The clock is ticking on providing cost transparency documents and advisers are seeing the difficulties that lie ahead in acquiring the relevant information

When the Mifid II regulation first came into place in January 2018, it brought cost disclosure obligations with it.

Providers and advisers are being asked to show the real-life effects that costs had on their clients’ returns over the preceeding year. With little guidance from regulators, and conflicting data from various providers, advisers are left with more questions than answers on what to do.

How long post is ex-post?
Under the Mifid II disclosure rules, both investment firms and advisers have to provide cost statements to end clients. Intermediaries are asked to provide aggregated statements of providers’ and advisers’ charges. But that is proving difficult.

While there is no fixed deadline set in stone, the European Securities and Markets Authority has published guidance that indicates ex-post annual disclosures should be provided as soon as possible after the end of the reporting period to which they relate.

Guidance from the Tisa membership group recommends sending out disclosure statements by 30 April.

At the start of April, Money Marketing asked platforms if they had made the statements available. Most said they had already made the statements available, started to do so, or are on track to send them out this month, but some are lagging.

It is understood that advisers who have their clients’ assets with Aegon or Aviva will not have their reports available beyond the recommended date.

An Aviva spokeswoman says: “As we have already shared with advisers and the regulator, we are making changes in May to ensure we meet the latest regulatory standards for platform documentation, including post-sales costs and charges disclosures.”

She says the timing of these changes will allow Aviva to “focus on making the changes required for the new tax year”, before making the necessary improvements to platform documentation in May.

She adds: “In the interim, advisers can still access the relevant costs and charges information via the platform, and our online literature libraries.”

Some platforms have found producing the reports a relatively easy job.

Speaking at the Money Marketing Interactive conference last week, compliance consultancy B-Compliant founder Vicky Pearce said: “It’s actually not difficult for platform-based firms, it’s very easy to acquire this kind of information. It’s all coming from one platform, it’s all downloadable.”

But the same cannot be said for advisers, particularly those with client assets across multiple platforms.

Apart from reports from individual platforms coming at different times (and mostly without notifying the adviser), reports come in different shapes and sizes too.

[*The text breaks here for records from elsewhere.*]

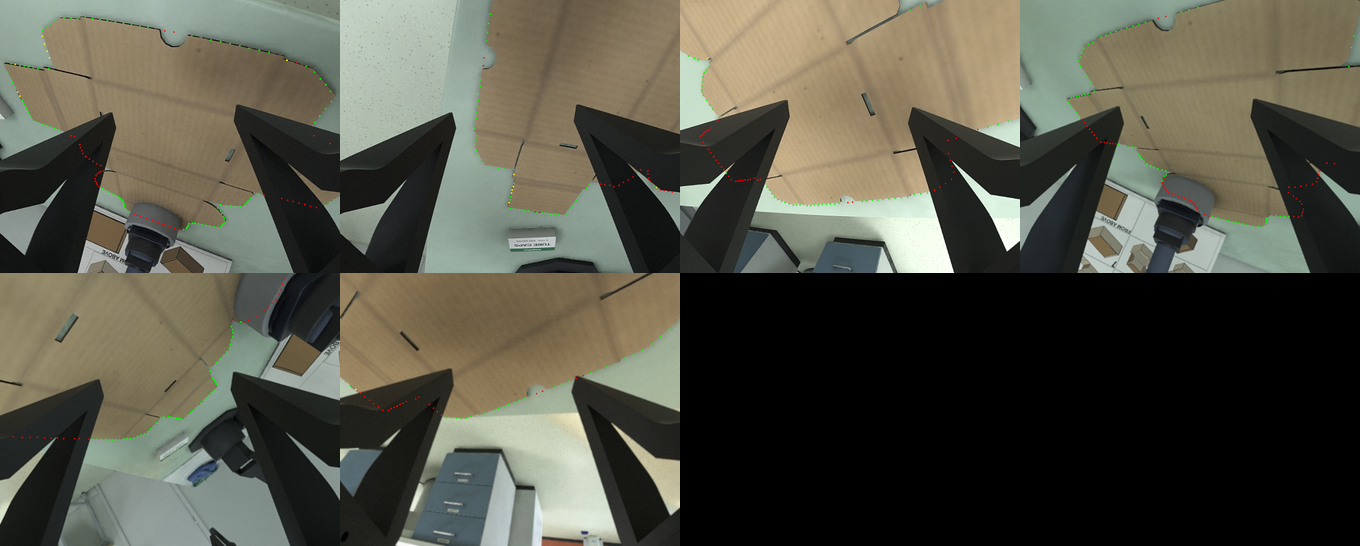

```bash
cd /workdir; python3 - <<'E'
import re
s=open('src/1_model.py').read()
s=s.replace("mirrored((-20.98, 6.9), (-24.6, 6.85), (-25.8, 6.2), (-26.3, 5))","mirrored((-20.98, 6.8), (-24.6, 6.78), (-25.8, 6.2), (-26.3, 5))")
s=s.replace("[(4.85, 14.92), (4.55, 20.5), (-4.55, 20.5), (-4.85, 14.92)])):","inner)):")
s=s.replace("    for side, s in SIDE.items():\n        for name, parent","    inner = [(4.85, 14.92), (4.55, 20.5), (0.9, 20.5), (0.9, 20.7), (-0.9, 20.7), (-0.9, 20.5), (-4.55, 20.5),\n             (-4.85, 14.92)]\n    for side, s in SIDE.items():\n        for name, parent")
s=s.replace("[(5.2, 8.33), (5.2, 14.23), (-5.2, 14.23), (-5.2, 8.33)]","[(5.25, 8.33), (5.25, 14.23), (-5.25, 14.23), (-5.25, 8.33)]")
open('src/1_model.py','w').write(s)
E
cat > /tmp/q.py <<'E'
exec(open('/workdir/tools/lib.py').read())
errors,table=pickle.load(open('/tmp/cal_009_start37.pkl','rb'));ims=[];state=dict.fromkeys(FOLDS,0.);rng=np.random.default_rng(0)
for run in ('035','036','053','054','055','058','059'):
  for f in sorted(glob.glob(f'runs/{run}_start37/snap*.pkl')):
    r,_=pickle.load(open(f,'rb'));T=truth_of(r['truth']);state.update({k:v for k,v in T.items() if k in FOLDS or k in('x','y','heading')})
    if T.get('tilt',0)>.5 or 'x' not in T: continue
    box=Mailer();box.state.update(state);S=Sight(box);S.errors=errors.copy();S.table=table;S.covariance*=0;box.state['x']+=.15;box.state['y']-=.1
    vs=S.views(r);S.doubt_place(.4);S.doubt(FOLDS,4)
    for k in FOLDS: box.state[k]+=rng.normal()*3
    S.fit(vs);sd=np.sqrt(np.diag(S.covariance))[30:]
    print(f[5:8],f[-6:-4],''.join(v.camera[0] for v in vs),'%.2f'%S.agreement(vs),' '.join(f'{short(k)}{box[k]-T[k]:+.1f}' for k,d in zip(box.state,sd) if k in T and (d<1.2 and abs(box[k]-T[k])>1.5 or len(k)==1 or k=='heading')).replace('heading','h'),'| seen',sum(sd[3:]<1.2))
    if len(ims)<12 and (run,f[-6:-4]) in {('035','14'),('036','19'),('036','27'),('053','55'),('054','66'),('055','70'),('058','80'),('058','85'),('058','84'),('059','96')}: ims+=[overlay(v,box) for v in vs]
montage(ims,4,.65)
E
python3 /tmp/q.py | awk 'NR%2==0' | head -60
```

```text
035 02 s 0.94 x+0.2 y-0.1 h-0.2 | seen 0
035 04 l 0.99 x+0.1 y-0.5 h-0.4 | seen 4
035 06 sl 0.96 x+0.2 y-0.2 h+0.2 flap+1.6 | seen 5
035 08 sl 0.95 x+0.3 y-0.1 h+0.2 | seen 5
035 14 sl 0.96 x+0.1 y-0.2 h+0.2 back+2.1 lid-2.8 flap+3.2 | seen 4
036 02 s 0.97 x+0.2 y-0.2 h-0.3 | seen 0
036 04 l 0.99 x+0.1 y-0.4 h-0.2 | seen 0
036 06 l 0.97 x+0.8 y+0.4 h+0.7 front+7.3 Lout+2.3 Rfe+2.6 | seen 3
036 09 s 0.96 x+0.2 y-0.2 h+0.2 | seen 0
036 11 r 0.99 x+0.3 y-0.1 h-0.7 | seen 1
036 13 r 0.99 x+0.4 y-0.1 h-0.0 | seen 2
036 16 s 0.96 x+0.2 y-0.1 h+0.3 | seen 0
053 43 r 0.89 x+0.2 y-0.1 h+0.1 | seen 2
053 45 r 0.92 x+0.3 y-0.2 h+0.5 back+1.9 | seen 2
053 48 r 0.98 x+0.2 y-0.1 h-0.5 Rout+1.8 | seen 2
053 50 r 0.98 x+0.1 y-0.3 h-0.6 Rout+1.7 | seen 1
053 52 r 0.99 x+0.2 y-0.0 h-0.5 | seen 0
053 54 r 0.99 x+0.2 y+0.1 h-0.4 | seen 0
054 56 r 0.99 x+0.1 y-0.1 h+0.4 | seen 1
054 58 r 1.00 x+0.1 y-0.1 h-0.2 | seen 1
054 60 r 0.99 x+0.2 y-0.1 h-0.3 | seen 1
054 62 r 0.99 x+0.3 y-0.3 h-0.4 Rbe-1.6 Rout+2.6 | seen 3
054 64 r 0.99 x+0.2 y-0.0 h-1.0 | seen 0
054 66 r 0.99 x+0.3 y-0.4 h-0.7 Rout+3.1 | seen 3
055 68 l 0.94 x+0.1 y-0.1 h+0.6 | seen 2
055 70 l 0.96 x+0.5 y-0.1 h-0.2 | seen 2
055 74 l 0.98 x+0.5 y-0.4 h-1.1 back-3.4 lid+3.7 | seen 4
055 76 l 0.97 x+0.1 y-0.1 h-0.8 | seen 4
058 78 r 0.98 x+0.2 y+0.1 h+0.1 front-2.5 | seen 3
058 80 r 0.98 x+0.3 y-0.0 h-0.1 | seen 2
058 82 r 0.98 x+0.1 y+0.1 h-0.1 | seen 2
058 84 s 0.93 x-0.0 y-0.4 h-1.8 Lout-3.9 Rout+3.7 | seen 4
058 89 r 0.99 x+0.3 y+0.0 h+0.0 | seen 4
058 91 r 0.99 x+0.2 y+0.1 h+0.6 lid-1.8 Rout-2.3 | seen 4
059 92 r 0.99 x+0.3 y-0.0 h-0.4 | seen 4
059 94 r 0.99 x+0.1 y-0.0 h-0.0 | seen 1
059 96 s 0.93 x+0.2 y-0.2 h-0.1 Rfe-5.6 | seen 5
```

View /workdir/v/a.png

Research by The Lang Cat shows significant variance between individual platform approaches. It looked at products included in the report and delivery (mail, email or made available online), the way an adviser can access the report and the ways charges are displayed and broken down.

Ben Yearsley Oversized 2012Adviser view

Ben Yearsley
Director, Shore Financial Planning

Firstly, disclosure highlights how much fund managers are charging clients and how disproportionate that is compared to how much advisers charge – will this force fund managers to start addressing their fee structure? I hope so.

Secondly, and this relates specifically to Fundsnetwork, they have adopted the Tisa interpretation of the rules. It is comparing returns the client has had to returns you would get if it didn’t pay any charges at all. Clearly this could never happen. Can you point me to any investment with no charges?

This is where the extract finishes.